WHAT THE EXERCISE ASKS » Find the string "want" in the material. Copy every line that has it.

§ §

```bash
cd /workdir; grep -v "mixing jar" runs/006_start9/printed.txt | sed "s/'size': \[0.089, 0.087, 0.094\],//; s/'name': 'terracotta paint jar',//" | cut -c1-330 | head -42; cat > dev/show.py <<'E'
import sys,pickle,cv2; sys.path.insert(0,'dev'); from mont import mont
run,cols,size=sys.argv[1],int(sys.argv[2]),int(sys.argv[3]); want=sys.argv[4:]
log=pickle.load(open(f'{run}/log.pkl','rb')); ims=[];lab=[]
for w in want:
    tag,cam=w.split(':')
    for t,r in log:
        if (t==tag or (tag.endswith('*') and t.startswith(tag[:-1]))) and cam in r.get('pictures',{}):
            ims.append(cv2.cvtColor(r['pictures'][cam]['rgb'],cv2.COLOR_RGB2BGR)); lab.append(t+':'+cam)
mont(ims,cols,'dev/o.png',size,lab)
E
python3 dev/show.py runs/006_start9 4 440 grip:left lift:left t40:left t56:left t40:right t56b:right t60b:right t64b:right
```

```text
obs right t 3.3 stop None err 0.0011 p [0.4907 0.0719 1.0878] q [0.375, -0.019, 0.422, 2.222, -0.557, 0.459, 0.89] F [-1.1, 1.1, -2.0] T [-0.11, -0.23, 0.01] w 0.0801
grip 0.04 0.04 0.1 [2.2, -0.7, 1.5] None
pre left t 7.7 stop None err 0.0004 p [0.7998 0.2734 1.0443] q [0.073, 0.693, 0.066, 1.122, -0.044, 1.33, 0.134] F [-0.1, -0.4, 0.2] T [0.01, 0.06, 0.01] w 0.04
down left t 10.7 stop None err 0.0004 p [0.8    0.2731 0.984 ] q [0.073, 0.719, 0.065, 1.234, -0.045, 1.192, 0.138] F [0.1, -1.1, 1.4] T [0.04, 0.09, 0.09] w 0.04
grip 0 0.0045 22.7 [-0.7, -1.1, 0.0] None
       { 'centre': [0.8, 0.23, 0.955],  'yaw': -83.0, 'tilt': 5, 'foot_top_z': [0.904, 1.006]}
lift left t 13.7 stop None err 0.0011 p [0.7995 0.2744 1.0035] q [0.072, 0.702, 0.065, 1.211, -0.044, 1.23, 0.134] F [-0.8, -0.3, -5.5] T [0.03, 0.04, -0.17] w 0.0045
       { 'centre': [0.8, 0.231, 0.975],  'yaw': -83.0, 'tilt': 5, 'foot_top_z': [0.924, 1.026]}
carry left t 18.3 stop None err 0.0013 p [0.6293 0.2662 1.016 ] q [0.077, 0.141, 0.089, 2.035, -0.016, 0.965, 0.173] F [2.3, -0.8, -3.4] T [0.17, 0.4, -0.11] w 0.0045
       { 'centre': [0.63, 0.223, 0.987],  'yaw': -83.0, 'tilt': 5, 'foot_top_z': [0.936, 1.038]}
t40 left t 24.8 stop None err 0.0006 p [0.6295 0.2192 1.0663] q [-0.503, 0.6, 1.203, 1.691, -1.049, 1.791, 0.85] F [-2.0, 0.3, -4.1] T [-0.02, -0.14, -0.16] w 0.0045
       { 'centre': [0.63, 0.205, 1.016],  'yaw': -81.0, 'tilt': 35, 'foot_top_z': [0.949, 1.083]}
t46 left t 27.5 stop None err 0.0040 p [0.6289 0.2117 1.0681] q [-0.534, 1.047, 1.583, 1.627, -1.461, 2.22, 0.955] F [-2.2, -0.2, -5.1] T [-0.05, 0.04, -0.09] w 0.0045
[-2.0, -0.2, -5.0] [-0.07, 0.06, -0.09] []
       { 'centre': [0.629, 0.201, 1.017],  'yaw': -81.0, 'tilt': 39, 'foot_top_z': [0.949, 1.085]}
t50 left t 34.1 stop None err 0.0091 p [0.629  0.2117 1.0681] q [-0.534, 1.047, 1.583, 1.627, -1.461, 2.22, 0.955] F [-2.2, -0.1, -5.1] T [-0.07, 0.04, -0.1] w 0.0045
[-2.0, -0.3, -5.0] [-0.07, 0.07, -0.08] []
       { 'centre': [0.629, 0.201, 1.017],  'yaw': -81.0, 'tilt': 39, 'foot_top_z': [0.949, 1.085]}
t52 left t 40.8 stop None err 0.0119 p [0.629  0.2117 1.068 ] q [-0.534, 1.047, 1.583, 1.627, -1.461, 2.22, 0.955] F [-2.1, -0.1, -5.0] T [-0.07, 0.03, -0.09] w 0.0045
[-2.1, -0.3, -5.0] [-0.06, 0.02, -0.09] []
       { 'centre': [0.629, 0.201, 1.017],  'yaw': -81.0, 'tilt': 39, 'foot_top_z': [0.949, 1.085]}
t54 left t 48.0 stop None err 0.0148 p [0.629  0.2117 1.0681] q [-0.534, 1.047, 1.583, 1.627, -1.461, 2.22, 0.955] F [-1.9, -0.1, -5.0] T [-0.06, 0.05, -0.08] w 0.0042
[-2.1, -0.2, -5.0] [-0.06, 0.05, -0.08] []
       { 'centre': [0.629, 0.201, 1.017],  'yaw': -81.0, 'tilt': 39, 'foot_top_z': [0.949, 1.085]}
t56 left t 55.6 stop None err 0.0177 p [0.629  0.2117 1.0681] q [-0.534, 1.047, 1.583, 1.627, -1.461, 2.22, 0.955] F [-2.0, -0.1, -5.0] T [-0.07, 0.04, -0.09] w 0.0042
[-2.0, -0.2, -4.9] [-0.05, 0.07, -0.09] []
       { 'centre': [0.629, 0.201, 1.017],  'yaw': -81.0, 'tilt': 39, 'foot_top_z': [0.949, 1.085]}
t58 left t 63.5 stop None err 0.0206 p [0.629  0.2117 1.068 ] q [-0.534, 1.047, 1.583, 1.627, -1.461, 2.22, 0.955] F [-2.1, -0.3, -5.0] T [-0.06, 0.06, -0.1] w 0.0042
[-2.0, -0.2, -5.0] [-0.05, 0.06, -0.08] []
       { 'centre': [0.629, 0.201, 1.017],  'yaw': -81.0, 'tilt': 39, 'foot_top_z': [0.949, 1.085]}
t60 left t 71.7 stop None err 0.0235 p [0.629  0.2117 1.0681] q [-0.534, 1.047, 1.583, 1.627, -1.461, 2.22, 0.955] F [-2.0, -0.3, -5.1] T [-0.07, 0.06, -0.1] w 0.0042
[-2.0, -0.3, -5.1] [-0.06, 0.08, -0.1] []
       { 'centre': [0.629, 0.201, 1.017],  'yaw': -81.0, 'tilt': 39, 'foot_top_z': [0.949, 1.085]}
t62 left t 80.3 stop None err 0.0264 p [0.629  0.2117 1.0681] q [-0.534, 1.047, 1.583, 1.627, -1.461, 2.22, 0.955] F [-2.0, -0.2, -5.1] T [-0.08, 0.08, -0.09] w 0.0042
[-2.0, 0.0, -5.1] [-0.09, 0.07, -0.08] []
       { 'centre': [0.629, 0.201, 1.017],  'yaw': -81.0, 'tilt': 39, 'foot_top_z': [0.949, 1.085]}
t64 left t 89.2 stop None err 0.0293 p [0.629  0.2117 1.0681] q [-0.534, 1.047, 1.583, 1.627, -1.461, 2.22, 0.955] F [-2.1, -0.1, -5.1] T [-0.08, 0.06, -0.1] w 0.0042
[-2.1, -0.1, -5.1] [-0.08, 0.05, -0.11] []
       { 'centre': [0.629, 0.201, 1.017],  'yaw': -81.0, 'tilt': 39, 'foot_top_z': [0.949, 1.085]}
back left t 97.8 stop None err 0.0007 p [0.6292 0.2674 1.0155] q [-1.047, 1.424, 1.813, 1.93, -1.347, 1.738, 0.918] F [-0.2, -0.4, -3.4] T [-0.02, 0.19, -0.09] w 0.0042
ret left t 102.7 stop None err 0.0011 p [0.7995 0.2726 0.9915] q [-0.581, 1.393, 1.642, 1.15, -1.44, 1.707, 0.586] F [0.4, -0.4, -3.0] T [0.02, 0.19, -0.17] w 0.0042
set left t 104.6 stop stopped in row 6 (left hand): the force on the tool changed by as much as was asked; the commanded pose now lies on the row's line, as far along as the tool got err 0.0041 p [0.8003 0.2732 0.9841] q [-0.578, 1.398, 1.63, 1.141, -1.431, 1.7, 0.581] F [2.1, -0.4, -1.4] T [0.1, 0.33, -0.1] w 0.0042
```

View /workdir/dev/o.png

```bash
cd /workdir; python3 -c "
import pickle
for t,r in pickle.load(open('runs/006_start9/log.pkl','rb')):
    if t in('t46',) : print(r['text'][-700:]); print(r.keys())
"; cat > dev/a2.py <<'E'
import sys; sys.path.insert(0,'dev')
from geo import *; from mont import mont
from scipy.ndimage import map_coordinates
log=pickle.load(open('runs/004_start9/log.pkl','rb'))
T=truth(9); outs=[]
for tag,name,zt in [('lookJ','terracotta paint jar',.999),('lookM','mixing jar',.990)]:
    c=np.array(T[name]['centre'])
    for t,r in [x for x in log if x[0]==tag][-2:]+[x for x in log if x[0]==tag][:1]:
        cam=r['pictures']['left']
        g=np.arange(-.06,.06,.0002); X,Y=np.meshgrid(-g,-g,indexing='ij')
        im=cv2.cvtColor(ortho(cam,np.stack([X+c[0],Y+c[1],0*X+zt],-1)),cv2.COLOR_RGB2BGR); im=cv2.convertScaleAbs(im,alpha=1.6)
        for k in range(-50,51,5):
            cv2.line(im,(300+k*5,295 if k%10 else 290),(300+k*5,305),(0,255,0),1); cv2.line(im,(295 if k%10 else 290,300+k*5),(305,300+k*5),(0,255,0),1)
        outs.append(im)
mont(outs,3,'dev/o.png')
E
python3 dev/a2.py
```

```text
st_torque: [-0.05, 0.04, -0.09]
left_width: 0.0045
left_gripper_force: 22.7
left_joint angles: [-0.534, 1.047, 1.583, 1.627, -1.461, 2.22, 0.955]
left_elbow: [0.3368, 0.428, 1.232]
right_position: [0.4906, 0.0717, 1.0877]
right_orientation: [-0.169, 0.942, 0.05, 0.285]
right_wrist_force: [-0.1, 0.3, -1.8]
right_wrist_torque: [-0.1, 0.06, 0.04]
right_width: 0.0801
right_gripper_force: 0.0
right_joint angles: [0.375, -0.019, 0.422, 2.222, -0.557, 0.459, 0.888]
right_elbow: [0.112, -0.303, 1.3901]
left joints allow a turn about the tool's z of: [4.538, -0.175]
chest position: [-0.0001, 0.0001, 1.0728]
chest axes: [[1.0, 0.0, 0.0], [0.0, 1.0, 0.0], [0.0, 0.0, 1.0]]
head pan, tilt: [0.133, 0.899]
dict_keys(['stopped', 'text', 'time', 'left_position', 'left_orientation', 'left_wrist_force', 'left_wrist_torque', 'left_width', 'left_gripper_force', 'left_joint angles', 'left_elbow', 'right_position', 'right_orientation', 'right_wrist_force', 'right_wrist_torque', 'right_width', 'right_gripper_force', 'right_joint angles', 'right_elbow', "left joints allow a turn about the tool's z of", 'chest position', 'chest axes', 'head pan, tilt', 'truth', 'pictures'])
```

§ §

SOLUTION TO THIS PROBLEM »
run,cols,size=sys.argv[1],int(sys.argv[2]),int(sys.argv[3]); want=sys.argv[4:]
for w in want:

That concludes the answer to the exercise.